Investors warn, however, of potential problems with acting in concert rules.

UK pension funds and insurance companies are seeking to build an international network of investors and sovereign wealth funds with an interest in long-term value, in a bid to put some major weight behind their lobbying of companies on important issues and their subsequent voting at annual general meetings. In a widely-anticipated report, the UK Institutional Shareholders Committee (ISC) said its chairman, Keith Skeoch, chief executive officer at Standard Life, would initiate discussions with senior practitioners from the global investment industry to plan ways to build the network. The ISC is run jointly by the UK’s four big institutional investor bodies: the Association of British Insurers, the Association of Investment Companies, the Investment Management Association and the National Association of Pension Funds.
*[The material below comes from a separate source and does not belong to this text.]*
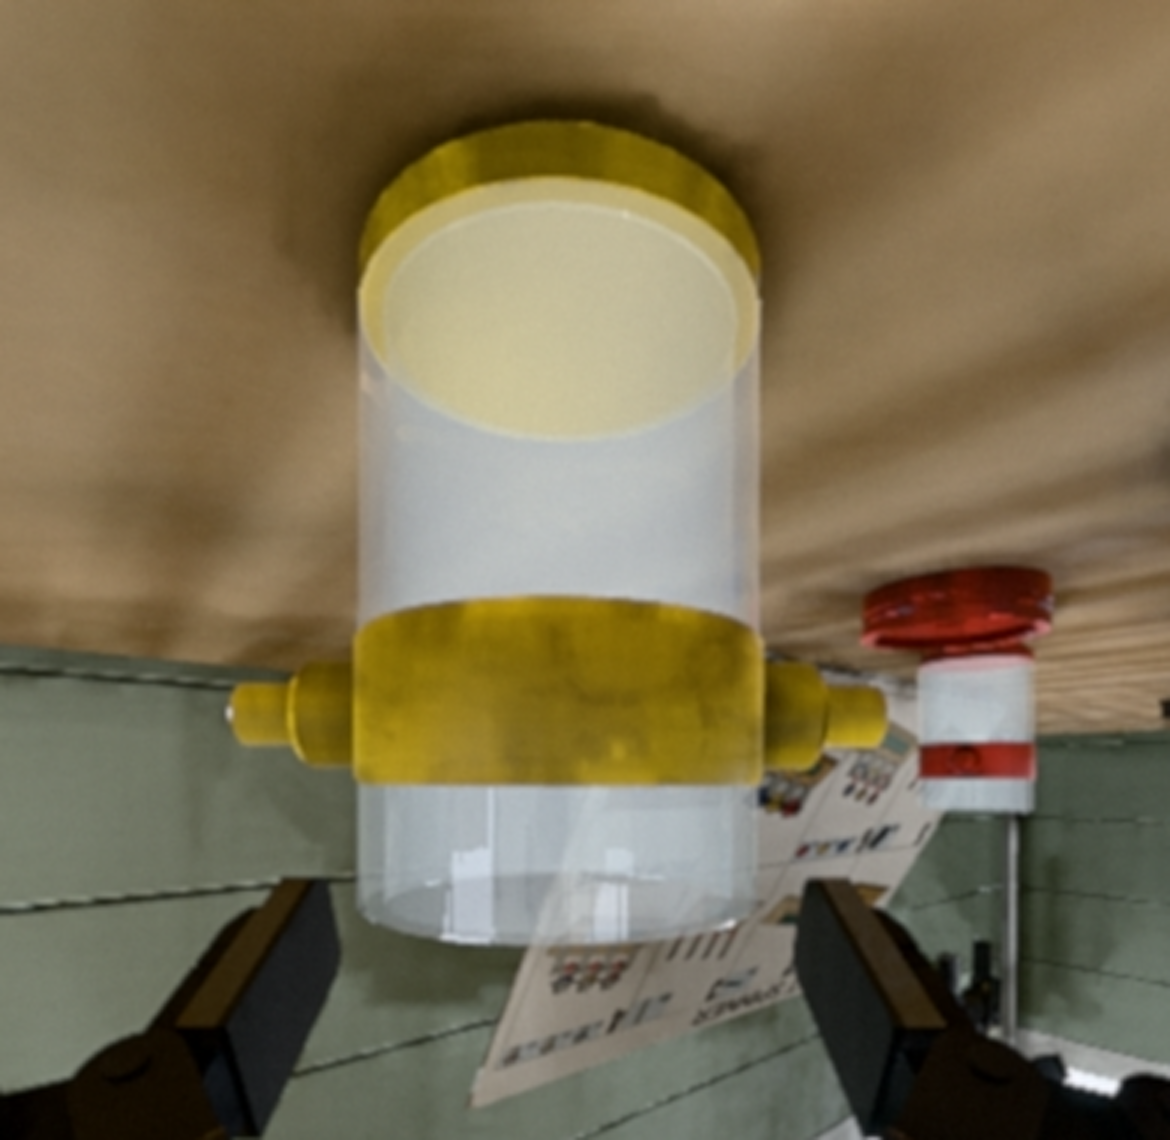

It was created in the wake of the 2001 Myners Review on institutional investment, although it recently came under fire from Paul Myners himself, now UK Financial Services Secretary, who dubbed it a “rather low profile entity”. The ISC said its report aimed to beef up investor engagement following the banking crisis and would feed into the forthcoming UK review of corporate governance in banks bySir David Walker, former chairman of Morgan Stanley, and the UK Financial Reporting Council’s review of the Combined Code on corporate governance. Its key objective in building an international investor network, it said, was to create a simple, non-bureaucratic system that would enable and encourage more institutions to participate in corporate lobbying and form a “critical mass” on controversial company issues. It said its main focus would be “dialogue” with companies to resolve difficulties, but warned that it could instruct members to vote down resolutions and “follow-up afterwards” if investors believe the company’s response to investor concerns falls short. It said: “The ISC considers that investors have on occasion been too reluctant to act in this way.” However, the ISC said it also needed regulatory certainty that rules on acting in concert and insider dealing would not be a deterrent to building the network: “The authorities should make it clear that collective dialogue is permitted. Also the authorities should make it clear that it is possible for individuals to receive price sensitive information in the course of dialogue provided there is appropriate ring-fencing.” Amongst its other recommendations, the ISC said that

asset owners should specify in their mandates to fund managers exactly what type of commitment to corporate engagement, if any, they expect.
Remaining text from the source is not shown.